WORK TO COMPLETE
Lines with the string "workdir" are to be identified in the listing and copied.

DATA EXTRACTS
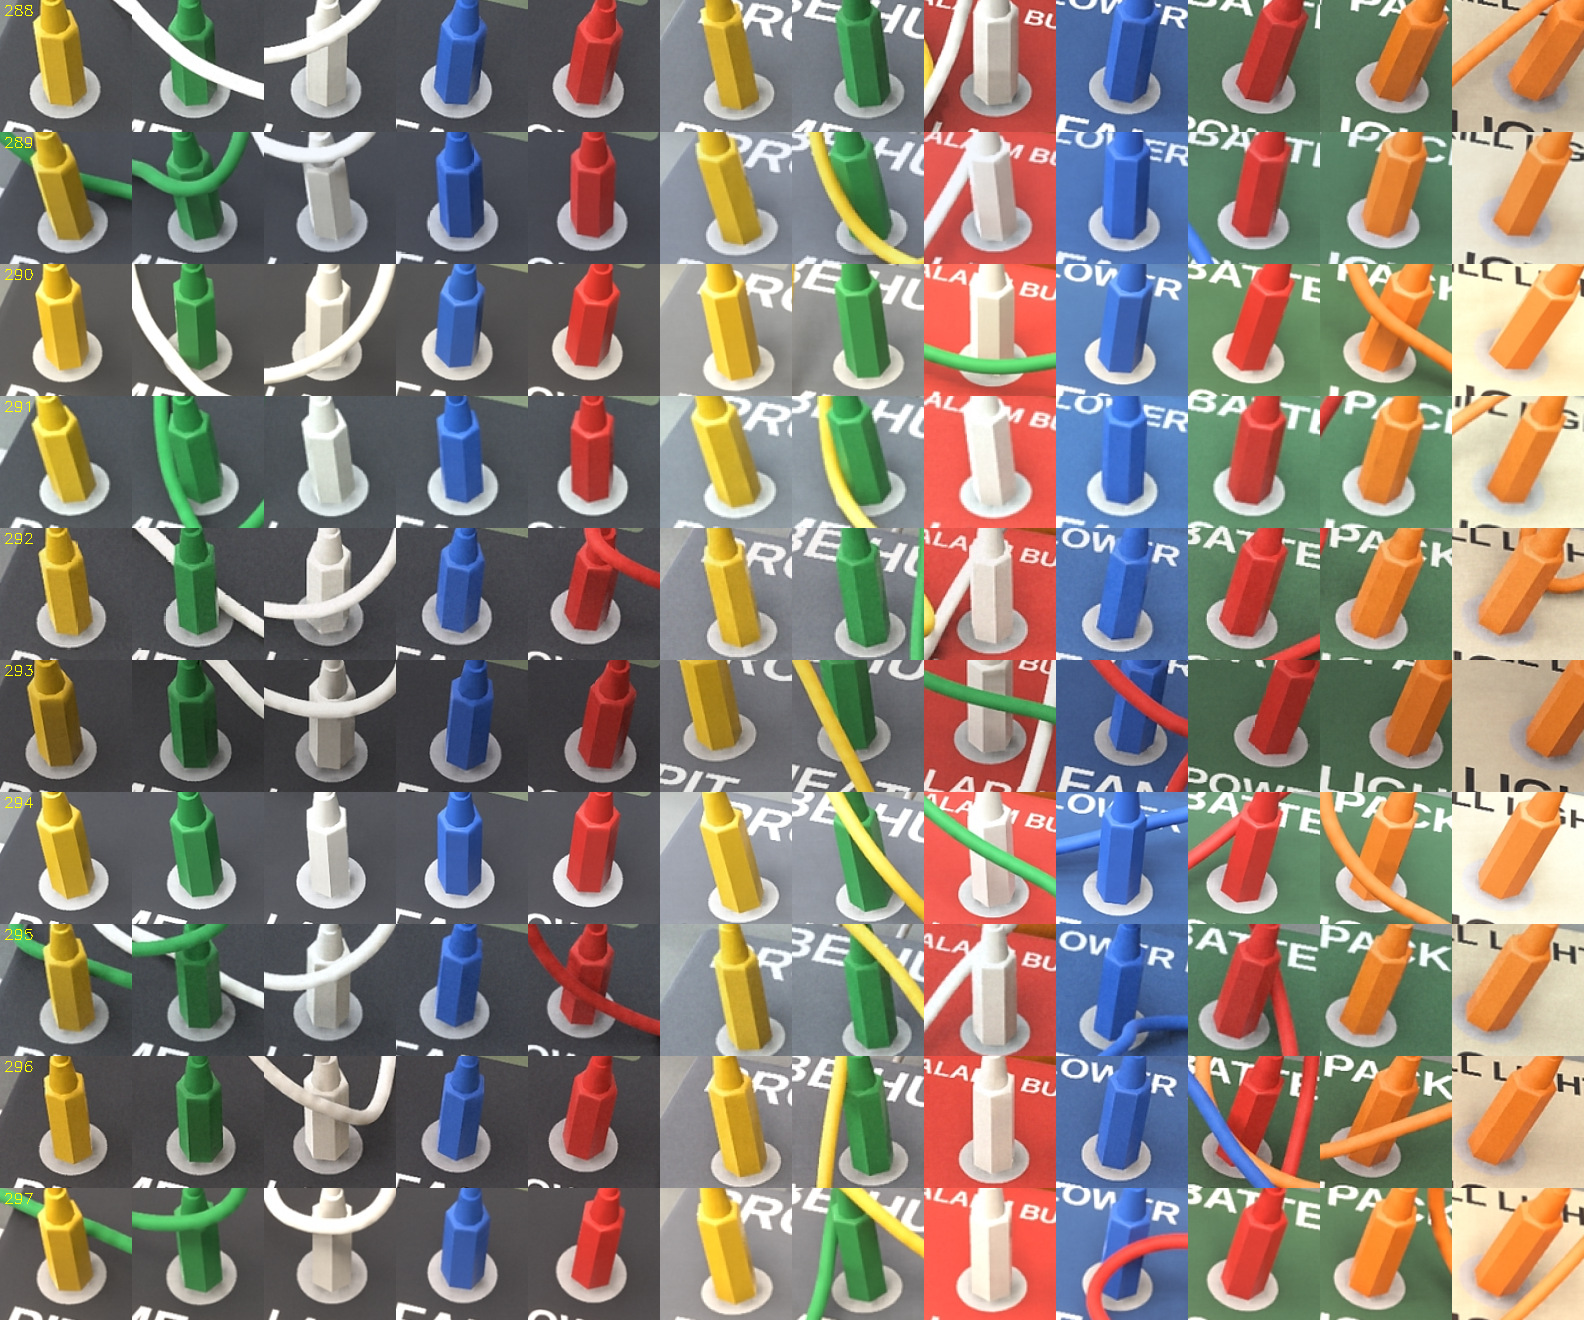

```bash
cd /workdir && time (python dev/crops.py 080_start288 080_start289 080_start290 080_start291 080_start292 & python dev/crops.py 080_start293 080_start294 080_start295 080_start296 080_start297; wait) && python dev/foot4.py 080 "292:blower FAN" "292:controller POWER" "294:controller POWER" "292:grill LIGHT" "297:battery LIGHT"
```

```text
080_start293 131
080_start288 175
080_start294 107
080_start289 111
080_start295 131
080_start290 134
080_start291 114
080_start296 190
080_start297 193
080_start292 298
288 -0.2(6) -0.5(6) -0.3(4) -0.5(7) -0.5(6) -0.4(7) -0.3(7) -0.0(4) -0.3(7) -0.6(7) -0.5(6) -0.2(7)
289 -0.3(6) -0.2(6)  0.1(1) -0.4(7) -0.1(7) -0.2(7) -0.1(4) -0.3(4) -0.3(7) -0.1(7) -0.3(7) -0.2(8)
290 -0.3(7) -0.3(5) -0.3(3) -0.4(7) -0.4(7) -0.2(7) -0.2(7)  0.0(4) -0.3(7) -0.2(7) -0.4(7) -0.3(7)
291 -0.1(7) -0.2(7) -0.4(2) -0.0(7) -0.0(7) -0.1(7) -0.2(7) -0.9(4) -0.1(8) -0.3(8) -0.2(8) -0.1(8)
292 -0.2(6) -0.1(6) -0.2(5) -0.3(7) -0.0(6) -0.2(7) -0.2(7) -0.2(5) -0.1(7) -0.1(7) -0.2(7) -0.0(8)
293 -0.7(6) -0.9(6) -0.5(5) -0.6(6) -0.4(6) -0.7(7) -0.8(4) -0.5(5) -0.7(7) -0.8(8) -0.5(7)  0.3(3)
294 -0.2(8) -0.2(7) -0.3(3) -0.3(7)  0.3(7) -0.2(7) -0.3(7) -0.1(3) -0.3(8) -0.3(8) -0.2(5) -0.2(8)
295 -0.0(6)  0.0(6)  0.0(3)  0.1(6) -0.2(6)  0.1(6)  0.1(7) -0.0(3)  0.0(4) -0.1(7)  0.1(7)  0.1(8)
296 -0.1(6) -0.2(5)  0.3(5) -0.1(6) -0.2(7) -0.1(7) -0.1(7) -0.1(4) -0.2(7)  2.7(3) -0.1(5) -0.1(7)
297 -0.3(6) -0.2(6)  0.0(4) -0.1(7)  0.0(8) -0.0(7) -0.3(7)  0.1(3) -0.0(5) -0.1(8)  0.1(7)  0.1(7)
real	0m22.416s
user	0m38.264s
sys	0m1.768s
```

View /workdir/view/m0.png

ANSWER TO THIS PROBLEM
cd /workdir && time (python dev/crops.py 080_start288 080_start289 080_start290 080_start291 080_start292 & python dev/crops.py 080_start293 080_start294 080_start295 080_start296 080_start297; wait) && python dev/foot4.py 080 "292:blower FAN" "292:controller POWER" "294:controller POWER" "292:grill LIGHT" "297:battery LIGHT"
View /workdir/view/m0.png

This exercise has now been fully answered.